Preview: https://books.google.co.uk/books/about/Driverless_Cars_On_a_Road_to_Nowhere.html?id=aZCCDwAAQBAJ&printsec=frontcover&source=kp_read_button&redir_esc=y#v=onepage&q&f=false
People will use them for sex, drinking, and leave all sort of garbage behind.
Yeah hopefully. I really want to see EVs become the future. I don't think it will do much to solve climate change on it's own, but it will at least help.
Tesla isn't the biggest player in the EV market today. Not by a long shot. And I'm pretty sure EVs will go away in a few years. They only sell in artificially created markets. In the Netherlands the politicians are slowly waking up to recognise the fact that EVs simply aren't affordable to most of the people and the CO2 reductions are minimal at best.

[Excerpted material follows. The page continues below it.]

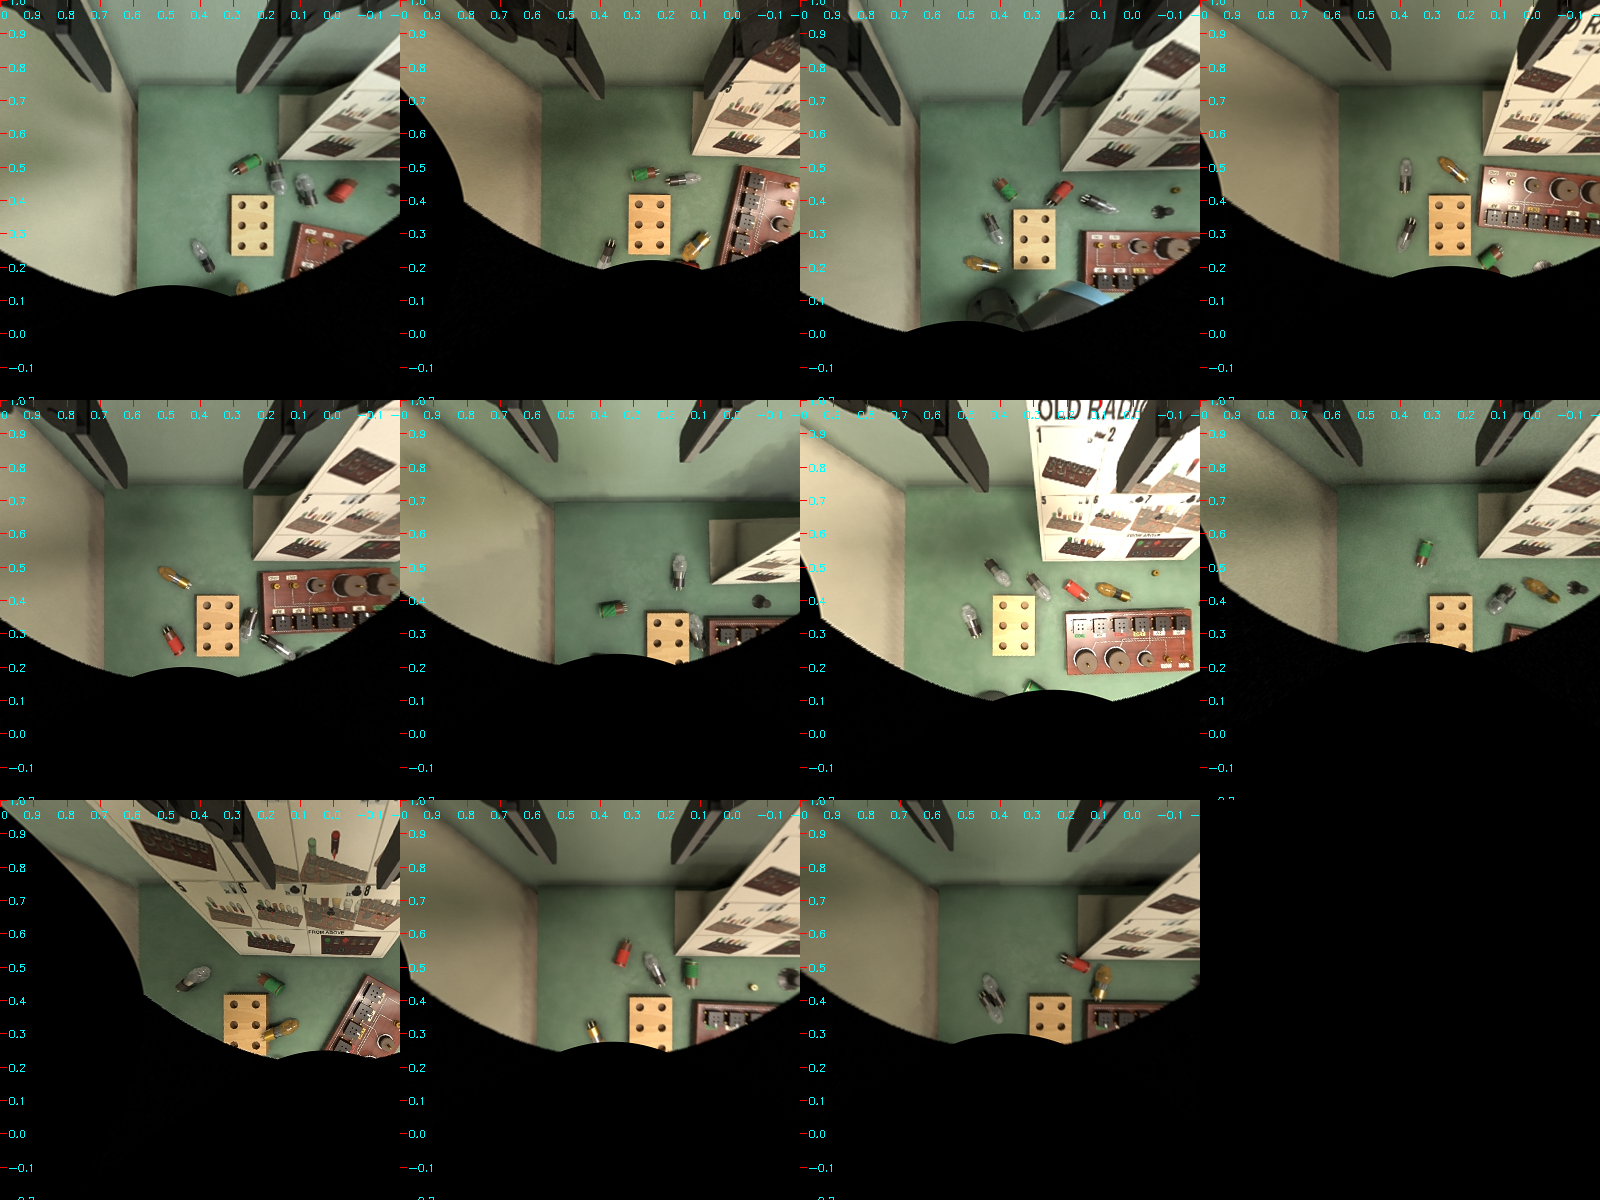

Tesla isn't the biggest player in the EV market today. Not by a long shot. And I'm pretty sure EVs will go away in a few years. They only sell in artificially created markets. In the Netherlands the politicians are slowly waking up to recognise the fact that EVs simply aren't affordable to most of the people and the CO2 reductions are minimal at best.All the well-to-wheels analyses I've seen shows that the CO2 reductions are substantial except if they are purely charged by coal power plants, but most countries have a lot of nuclear and renewables in their energy mix.
There are actually many benefits with EV's for a robo-cab service. If they mainly operate in a metropolitan area the shorter range isn't a problem, and it's also not a problem to take cars out of service for charging regularly. They will get lower fuel costs, and be environmentally friendly which is good pr (besides the obvious advantages for the environment and smog levels). You also utilise the cars better, they won't just collect dust in a garage but will be used until they wear out, so fewer cars can service more people.
The Waymo routes in Phoenix are carefully curated routes that are mapped to incredible levels of detail and Phoenix is flat with a dry climate.
It's nothing like being able to drive to arbitrary locations throughout the nation.
The area where I live for example is mountanous with lots of twisty crowded roads and complex confusing intersections that don't meet at right angles. There is a lot of inclement weather, rain, hail, the occasional dusting of snow. The roads are very crowded and getting worse all the time, I think there's a good reason none of the self driving testing is going on here despite the tech industry being second only to Silicon Valley.
The difference is that this technology have been demonstrated for many years now, there are several different companies developing such self driving systems and companies with very deep pockets are pouring a lot of money into it. I find it a bit weird so many are in denial about it.